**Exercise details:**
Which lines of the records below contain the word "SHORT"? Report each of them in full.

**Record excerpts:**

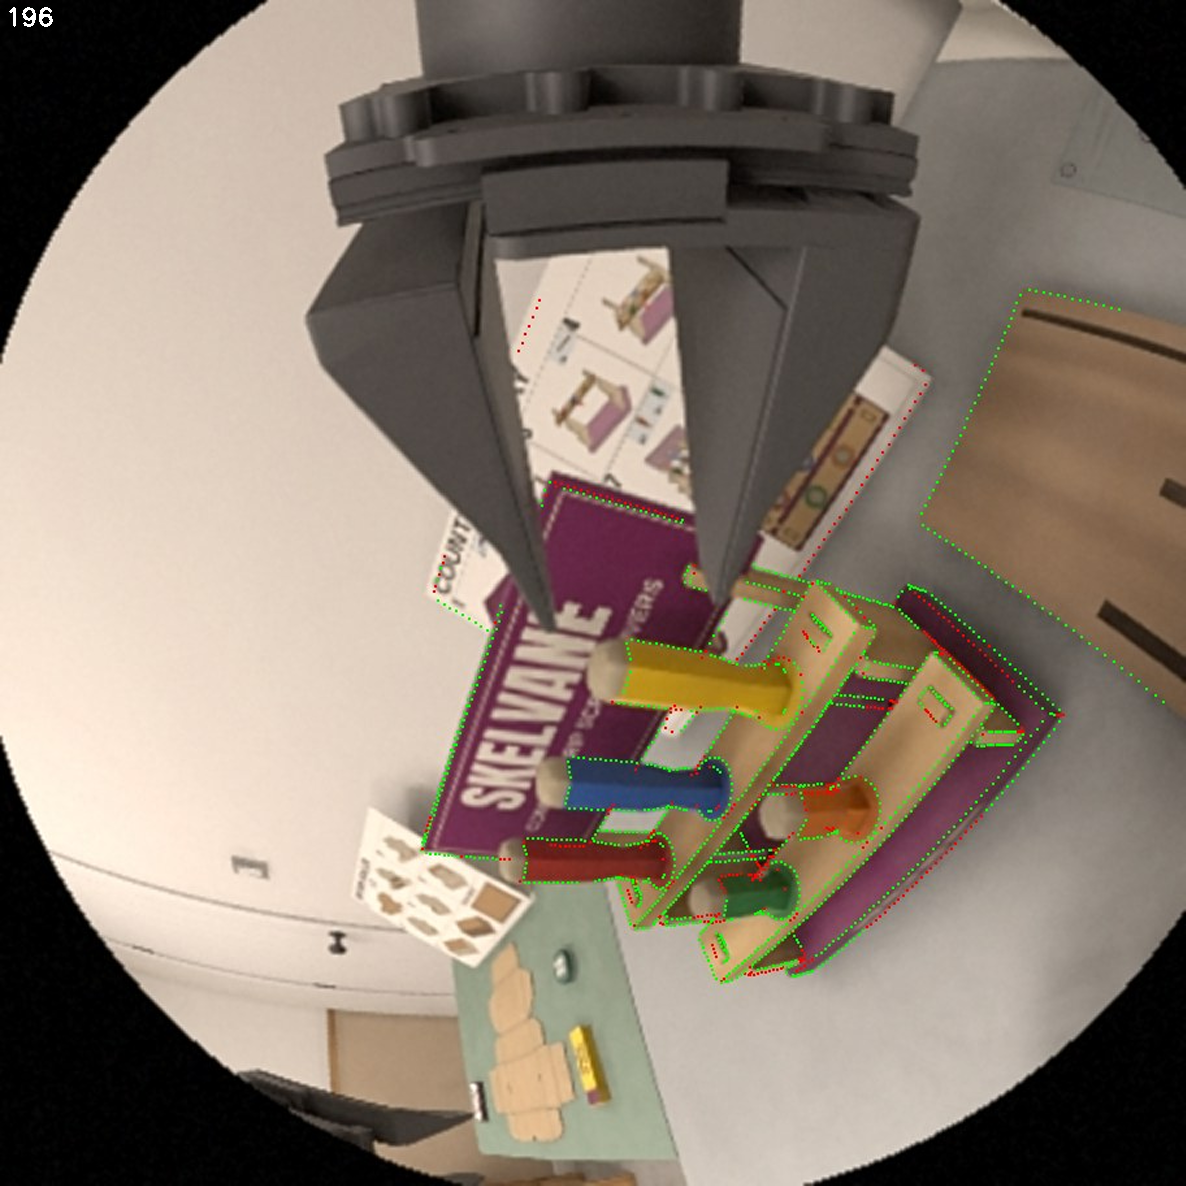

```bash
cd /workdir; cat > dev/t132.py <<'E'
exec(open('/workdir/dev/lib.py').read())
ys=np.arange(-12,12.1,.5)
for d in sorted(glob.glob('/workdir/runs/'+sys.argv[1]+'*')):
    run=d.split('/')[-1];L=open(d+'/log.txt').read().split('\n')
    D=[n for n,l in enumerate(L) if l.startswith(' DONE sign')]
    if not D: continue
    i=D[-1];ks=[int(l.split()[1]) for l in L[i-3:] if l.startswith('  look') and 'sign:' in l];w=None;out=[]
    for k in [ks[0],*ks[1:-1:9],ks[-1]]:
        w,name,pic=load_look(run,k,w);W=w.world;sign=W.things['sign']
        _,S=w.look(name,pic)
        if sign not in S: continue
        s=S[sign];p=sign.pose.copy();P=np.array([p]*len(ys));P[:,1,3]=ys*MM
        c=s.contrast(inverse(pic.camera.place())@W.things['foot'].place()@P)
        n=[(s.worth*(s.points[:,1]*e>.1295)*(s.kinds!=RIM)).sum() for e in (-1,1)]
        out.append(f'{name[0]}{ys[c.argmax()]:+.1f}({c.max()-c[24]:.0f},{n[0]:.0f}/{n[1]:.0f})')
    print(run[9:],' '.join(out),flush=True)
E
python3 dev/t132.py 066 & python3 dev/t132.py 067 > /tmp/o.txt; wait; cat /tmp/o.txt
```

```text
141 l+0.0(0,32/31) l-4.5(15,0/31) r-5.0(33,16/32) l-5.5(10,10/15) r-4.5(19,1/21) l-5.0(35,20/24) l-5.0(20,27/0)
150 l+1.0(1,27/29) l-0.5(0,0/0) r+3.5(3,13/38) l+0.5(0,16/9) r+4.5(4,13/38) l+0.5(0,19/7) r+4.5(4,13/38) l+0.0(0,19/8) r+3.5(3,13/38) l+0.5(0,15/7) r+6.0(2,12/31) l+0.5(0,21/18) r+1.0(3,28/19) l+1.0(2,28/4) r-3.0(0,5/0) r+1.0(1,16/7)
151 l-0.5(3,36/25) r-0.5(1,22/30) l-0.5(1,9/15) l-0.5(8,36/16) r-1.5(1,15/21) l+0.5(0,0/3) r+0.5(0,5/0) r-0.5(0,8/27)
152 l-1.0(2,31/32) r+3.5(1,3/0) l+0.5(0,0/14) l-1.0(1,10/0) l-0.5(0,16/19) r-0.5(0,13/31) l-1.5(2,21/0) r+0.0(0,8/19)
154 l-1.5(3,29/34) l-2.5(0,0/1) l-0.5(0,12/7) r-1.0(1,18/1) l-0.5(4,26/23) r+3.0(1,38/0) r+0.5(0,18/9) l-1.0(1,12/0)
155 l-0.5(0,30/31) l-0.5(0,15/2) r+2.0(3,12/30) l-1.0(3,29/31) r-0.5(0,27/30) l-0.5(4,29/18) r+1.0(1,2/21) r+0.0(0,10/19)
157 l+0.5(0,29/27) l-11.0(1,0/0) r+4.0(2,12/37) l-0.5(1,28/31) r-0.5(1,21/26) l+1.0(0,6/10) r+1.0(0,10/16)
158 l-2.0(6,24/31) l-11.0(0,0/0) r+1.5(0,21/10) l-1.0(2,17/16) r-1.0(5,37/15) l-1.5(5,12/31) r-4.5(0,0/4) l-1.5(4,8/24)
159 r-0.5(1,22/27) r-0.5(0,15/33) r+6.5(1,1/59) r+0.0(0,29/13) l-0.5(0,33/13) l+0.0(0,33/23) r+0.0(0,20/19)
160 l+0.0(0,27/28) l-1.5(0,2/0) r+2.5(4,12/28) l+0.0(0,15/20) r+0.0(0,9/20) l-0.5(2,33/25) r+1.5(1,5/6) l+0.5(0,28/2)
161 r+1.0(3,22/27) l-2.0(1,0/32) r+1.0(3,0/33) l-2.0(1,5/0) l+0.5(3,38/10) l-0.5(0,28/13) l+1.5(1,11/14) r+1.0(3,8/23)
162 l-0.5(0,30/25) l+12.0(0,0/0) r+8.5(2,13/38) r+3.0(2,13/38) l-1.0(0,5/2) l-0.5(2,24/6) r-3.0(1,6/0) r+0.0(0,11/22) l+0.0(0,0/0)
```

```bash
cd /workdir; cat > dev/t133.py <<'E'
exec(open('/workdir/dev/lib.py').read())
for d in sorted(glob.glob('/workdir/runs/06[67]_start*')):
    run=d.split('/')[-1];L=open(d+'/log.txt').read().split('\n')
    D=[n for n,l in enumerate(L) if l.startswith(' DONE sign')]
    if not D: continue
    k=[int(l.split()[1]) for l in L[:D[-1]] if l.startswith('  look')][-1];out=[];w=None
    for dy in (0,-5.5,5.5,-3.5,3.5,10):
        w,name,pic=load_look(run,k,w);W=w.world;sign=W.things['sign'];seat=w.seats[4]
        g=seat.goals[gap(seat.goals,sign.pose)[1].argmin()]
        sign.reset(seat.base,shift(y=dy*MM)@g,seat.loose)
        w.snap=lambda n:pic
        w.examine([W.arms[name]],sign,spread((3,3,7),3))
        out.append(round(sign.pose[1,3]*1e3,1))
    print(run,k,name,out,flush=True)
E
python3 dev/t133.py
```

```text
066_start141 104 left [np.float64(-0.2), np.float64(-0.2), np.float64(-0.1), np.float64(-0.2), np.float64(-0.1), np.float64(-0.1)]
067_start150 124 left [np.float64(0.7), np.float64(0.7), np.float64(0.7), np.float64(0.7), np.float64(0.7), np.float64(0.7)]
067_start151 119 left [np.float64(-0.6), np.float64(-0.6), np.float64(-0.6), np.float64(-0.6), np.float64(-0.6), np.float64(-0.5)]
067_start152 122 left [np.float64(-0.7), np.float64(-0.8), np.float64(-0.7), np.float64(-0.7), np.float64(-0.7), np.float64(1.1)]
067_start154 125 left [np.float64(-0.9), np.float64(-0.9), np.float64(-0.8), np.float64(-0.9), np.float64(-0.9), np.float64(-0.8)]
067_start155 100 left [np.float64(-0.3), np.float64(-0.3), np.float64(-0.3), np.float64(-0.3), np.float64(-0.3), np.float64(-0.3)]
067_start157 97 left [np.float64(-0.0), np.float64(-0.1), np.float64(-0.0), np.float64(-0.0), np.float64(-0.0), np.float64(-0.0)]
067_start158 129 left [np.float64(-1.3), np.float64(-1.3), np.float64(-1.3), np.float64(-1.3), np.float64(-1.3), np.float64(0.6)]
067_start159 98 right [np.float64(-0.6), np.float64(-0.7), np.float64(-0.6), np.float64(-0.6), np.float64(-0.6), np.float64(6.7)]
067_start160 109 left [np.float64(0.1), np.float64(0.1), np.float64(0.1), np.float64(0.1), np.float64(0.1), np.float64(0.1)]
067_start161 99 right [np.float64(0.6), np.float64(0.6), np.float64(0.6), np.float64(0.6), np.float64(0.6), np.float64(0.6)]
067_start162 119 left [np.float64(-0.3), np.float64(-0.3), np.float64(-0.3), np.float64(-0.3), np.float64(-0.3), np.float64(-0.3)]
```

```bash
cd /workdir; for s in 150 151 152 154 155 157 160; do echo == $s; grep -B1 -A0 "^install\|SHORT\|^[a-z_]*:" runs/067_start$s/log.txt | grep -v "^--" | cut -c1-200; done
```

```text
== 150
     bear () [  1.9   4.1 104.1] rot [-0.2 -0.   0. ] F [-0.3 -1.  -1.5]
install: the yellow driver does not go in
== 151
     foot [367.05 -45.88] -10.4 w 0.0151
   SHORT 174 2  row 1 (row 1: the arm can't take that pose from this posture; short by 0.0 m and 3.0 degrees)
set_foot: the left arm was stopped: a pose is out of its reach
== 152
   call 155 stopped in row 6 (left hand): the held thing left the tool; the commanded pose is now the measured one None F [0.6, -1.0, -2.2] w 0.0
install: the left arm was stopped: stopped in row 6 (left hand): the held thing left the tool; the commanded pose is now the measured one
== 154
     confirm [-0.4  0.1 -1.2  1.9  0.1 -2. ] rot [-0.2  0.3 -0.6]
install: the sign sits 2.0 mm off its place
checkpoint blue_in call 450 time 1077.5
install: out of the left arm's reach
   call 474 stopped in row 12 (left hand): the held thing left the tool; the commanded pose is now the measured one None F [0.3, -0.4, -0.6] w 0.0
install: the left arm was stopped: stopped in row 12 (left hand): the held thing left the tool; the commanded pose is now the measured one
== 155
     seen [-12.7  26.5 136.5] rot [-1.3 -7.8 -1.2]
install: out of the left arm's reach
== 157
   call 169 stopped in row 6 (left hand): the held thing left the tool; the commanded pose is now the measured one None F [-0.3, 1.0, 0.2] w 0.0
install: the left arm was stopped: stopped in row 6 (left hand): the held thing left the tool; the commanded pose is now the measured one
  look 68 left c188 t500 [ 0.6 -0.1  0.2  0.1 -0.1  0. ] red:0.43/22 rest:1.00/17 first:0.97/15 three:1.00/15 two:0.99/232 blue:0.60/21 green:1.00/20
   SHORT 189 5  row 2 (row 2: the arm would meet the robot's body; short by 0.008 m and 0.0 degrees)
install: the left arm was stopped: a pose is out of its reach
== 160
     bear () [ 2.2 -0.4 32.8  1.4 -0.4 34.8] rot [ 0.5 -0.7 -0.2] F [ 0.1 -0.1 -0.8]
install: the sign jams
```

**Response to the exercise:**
cd /workdir; for s in 150 151 152 154 155 157 160; do echo == $s; grep -B1 -A0 "^install\|SHORT\|^[a-z_]*:" runs/067_start$s/log.txt | grep -v "^--" | cut -c1-200; done
   SHORT 174 2  row 1 (row 1: the arm can't take that pose from this posture; short by 0.0 m and 3.0 degrees)
   SHORT 189 5  row 2 (row 2: the arm would meet the robot's body; short by 0.008 m and 0.0 degrees)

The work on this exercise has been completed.